Jimena González Lozano and Aashish Tripathee are 2023’s recipients of the award for their research advancements with strategic use of high-throughput computing (HTC).

OSG leadership created the OSG David Swanson Award in memoriam of Swanson, who championed throughout his life for both the success of his students and the expansion of OSG and research computing. David Swanson, who passed away unexpectedly in 2019, was a computer science and engineering research professor at the University of Nebraska-Lincoln. The award reflects Swanson’s and OSG School’s emphasis on helping people develop their skills in technology and advancing science with large-scale computing, OSG research facilitation lead Christina Koch says.

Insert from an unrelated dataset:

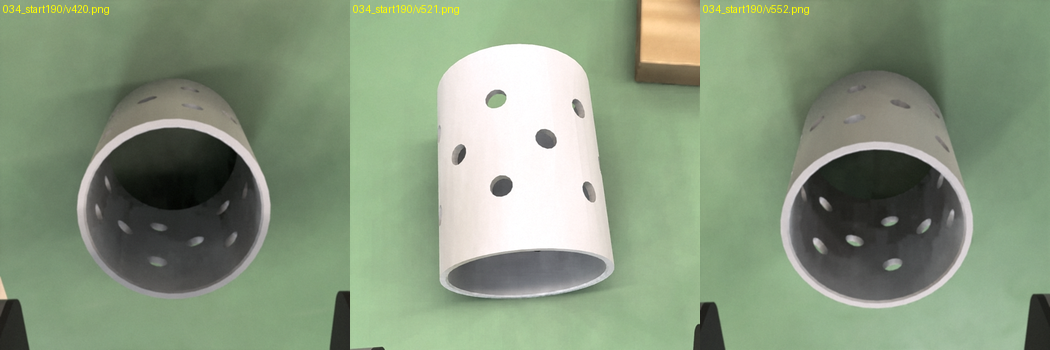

Researchers — like Jimena González Lozano and Aashish Tripathee who sought the OSG School’s high-throughput computing (HTC) resources to solve complex computational challenges, and in turn, were able to evolve their research projects — have been honored with the award since its establishment in 2019. González is a Department of Physics observational cosmology Ph.D. student at the University of Wisconsin-Madison, and Tripathee is a University of Michigan Physics post-doctoral research fellow.

Awardees are provided the opportunity to share their research at the OSG All-Hands Meeting, which is part of the annual 2023 Throughput Computing (HTC23) conference, held in Madison, Wisconsin. “To have it in the context of recognizing a wonderful person like David is really meaningful. It’s like ‘Oh yes, this is why we’re doing what we’re doing,’ and it’s rewarding,” Koch reflects.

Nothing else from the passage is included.